Eventos de imensa magnitude se sucedem rapidamente em tempos de crise. A morte, cheia de suspeitas, de Teori Zavascki que tinha denunciado sofrer ameaças é um desses eventos. Ela abre novo capítulo na crise nacional: para onde vai a Lava Jato? Enquanto isso se desenvolve a crise penitenciária que expõe as mazelas mais grotescas do encarceramento em massa de negros e pobres acusados de tráfico de drogas, muitos deles sequer julgados. Daqui a algumas horas Trump assume a presidência dos Estados Unidos e reinam incertezas na economia e na geopolítica mundial.
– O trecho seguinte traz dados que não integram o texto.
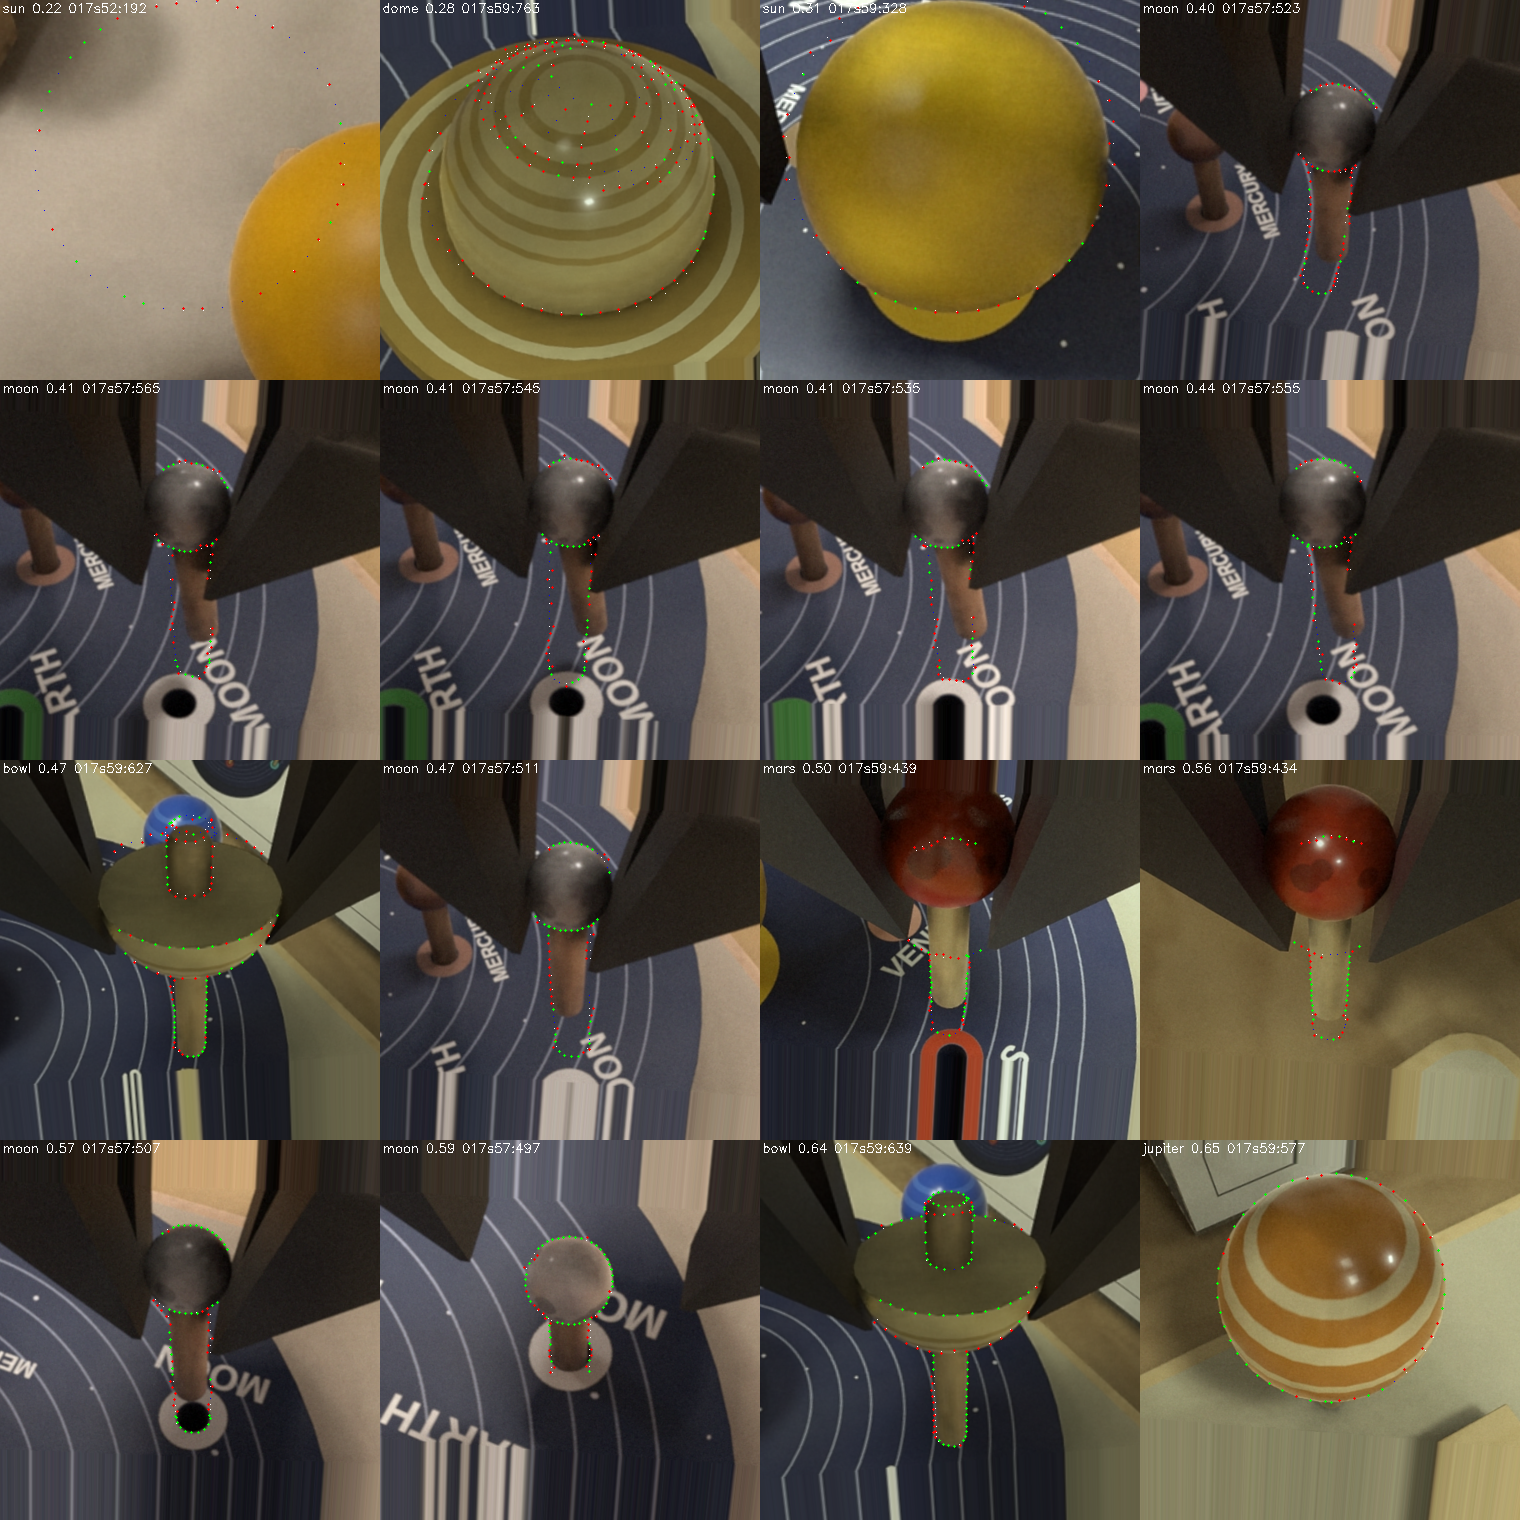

Leandro LanfrediRio de Janeiro | @leandrolanfrdi

quinta-feira 19 de janeiro de 2017 | Edição do dia

A morte de Teori e a ascensão de Trump marcam novas dúvidas e incertezas em um país com um Temer de presidente. Um recordista de citações na Lava Jato e também recordista de impopularidade, que mesmo assim promove inauditos ataques aos direitos trabalhistas, previdenciários e sociais. Como a morte de Teori, que rapidamente gerou suspeitas em todo país, e a ascensão de Trump podem influenciar os rumos do governo Temer e de nosso país?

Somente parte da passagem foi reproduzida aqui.